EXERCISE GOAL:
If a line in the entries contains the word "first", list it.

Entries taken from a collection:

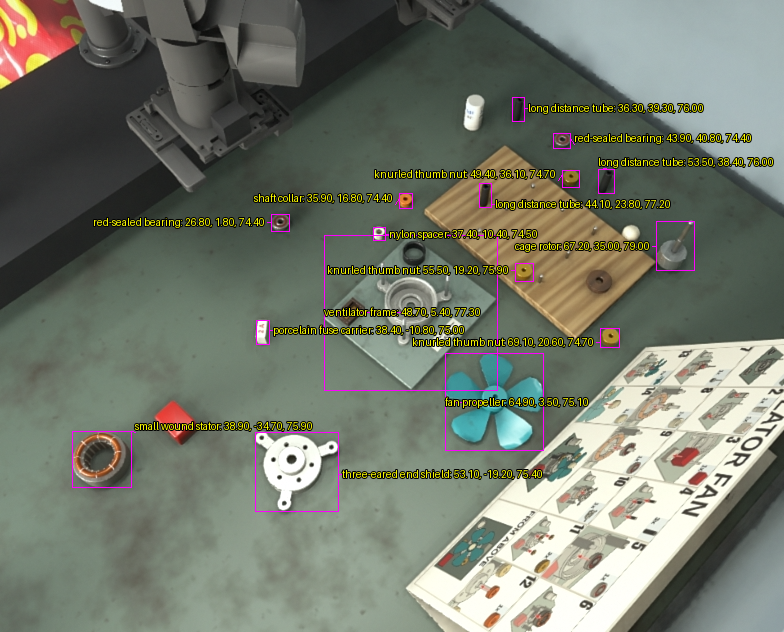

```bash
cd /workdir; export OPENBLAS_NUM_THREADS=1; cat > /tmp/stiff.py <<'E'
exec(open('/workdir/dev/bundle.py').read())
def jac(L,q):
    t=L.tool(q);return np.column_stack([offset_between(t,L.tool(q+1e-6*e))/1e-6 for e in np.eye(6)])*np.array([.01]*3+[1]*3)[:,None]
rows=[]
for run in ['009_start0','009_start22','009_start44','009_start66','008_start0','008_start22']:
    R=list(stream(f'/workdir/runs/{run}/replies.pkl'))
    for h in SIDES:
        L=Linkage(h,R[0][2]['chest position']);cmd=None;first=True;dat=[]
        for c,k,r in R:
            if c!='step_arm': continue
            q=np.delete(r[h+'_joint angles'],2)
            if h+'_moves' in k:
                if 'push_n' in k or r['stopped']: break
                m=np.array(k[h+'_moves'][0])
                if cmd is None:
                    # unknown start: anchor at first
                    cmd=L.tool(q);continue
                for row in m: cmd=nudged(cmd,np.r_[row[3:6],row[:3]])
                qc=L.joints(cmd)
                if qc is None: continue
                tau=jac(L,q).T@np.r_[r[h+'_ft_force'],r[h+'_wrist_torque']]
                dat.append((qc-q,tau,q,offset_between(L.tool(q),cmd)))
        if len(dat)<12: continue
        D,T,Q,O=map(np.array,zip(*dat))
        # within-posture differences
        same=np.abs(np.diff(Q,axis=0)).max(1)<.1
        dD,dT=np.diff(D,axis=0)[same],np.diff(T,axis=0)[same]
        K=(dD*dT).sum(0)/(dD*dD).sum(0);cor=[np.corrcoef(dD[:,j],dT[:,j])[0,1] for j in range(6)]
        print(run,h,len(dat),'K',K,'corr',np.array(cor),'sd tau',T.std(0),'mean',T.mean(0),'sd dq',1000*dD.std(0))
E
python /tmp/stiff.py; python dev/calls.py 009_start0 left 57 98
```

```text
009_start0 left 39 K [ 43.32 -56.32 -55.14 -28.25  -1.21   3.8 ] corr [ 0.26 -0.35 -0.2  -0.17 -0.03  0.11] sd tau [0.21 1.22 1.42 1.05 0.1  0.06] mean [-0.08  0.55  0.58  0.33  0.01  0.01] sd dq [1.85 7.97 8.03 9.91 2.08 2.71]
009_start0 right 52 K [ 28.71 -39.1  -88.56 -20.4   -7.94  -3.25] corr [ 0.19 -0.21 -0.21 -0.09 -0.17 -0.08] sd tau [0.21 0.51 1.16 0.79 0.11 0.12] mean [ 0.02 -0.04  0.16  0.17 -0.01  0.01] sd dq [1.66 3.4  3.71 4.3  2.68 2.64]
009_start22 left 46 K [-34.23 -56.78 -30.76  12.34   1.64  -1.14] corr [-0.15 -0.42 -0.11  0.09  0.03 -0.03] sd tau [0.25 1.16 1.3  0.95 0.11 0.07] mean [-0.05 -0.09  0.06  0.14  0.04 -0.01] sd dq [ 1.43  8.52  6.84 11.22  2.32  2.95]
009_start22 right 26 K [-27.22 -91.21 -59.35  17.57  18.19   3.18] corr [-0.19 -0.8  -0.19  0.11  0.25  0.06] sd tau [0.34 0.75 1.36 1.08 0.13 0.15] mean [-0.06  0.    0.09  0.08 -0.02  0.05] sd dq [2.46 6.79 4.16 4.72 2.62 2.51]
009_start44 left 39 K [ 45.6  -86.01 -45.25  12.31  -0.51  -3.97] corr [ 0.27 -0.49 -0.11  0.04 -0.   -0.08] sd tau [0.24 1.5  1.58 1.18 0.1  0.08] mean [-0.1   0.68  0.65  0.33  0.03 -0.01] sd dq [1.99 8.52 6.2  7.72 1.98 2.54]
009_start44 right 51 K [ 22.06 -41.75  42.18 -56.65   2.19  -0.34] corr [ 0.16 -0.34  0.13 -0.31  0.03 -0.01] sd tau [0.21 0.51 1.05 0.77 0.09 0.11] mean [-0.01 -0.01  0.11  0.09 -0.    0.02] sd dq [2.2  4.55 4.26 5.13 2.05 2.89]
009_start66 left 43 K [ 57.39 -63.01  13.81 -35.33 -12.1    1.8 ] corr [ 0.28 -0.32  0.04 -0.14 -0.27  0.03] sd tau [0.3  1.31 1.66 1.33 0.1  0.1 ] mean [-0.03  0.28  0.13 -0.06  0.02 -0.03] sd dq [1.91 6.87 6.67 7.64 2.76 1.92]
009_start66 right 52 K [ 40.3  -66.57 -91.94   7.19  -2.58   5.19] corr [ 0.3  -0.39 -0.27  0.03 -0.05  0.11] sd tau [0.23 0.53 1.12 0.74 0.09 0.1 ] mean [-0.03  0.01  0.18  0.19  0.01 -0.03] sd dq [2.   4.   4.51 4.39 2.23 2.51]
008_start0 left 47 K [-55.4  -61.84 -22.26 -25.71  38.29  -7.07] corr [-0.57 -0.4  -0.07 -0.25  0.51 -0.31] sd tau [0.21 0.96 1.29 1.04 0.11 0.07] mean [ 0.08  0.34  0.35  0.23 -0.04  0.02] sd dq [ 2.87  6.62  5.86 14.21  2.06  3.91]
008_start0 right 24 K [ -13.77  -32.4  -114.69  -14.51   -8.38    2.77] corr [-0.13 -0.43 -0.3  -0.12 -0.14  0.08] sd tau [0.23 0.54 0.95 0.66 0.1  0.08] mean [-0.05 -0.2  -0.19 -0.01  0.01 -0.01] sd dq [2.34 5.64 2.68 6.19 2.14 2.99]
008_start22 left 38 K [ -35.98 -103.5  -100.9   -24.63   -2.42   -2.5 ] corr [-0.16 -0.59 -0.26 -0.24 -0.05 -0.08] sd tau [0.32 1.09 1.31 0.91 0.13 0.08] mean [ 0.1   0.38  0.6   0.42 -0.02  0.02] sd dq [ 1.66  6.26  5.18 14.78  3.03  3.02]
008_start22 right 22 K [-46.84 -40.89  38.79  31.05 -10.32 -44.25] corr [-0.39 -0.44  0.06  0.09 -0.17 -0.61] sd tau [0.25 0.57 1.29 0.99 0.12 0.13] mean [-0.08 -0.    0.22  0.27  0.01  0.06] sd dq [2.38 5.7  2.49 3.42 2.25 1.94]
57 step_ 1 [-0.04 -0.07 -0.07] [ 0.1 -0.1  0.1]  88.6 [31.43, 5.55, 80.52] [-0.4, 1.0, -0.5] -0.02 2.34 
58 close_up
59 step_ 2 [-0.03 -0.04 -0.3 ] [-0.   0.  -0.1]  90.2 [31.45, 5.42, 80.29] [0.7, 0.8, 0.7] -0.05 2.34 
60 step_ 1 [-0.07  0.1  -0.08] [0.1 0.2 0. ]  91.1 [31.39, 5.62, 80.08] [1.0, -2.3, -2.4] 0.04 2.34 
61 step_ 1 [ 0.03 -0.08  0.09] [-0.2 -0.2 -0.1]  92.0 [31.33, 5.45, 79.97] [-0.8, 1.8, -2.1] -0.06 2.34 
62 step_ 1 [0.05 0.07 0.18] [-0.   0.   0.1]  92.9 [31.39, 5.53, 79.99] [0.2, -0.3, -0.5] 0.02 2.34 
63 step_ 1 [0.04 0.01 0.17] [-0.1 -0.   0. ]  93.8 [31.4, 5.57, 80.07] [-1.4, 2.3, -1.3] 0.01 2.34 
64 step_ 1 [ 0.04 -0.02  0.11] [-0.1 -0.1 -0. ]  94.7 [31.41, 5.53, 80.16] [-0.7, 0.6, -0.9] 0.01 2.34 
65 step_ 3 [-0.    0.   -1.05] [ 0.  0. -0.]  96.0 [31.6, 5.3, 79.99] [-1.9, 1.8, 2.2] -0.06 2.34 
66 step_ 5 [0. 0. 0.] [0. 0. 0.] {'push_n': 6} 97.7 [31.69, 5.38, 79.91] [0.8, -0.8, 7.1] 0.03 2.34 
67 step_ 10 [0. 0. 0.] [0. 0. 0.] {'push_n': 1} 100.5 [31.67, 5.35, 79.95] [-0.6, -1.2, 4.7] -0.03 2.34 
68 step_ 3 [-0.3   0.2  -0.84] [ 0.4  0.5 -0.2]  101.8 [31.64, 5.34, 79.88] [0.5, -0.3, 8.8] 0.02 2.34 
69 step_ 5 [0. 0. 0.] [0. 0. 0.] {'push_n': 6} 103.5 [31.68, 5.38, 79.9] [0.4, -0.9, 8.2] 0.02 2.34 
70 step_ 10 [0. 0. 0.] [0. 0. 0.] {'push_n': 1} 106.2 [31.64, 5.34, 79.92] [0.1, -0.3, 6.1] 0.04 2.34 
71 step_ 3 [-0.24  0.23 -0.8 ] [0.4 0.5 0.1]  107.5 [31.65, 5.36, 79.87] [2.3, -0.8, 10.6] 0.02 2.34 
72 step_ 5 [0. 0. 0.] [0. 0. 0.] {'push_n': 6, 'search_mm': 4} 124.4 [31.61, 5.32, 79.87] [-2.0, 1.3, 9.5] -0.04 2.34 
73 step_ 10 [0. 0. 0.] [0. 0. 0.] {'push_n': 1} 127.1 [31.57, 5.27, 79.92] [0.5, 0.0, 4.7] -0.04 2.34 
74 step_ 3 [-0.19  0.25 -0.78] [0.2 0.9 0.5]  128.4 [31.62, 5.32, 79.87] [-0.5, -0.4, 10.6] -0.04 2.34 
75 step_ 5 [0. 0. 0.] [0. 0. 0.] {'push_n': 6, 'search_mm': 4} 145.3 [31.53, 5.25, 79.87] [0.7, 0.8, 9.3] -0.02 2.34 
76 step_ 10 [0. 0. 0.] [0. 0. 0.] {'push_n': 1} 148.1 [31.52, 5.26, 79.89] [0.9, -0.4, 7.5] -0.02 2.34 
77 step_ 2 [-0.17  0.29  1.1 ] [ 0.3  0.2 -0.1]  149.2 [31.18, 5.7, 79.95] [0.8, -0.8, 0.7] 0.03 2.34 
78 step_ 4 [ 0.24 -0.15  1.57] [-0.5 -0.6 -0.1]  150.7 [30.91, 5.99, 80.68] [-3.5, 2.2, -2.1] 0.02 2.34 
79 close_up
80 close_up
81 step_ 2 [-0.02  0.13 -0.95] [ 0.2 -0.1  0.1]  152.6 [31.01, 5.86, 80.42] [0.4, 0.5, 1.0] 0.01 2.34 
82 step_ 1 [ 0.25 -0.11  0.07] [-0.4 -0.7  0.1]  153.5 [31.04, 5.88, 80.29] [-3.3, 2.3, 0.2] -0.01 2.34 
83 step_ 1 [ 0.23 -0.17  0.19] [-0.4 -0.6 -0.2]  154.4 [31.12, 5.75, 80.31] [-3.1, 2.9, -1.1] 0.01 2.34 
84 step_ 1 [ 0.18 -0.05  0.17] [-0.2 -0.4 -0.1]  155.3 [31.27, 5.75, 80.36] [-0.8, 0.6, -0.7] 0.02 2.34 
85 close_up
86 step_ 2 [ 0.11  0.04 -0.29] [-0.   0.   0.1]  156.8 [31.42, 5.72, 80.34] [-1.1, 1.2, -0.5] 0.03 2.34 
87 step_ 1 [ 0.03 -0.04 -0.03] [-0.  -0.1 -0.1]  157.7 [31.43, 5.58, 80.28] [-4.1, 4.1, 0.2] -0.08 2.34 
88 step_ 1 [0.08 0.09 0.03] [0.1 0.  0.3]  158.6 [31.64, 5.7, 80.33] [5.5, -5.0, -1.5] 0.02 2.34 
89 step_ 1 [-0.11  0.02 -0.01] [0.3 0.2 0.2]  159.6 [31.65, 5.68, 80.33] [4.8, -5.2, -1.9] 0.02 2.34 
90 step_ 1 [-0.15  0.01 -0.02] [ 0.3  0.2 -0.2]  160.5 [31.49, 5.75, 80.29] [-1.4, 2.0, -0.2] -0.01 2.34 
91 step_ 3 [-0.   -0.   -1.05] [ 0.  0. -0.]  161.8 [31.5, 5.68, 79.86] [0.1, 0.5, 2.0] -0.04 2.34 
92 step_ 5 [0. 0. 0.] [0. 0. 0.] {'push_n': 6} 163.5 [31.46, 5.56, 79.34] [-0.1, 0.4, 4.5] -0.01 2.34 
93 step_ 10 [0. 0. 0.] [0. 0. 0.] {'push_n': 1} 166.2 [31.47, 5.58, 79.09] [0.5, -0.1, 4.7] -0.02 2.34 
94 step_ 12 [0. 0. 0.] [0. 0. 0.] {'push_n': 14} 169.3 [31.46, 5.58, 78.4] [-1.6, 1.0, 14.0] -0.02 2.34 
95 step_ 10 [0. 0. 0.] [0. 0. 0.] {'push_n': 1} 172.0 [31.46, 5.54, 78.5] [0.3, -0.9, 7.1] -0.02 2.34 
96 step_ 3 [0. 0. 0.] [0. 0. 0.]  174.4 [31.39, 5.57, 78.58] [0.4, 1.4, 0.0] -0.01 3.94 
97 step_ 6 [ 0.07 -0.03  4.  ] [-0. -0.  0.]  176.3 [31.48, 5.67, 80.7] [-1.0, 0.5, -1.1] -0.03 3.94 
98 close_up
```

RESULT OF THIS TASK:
        L=Linkage(h,R[0][2]['chest position']);cmd=None;first=True;dat=[]
                    # unknown start: anchor at first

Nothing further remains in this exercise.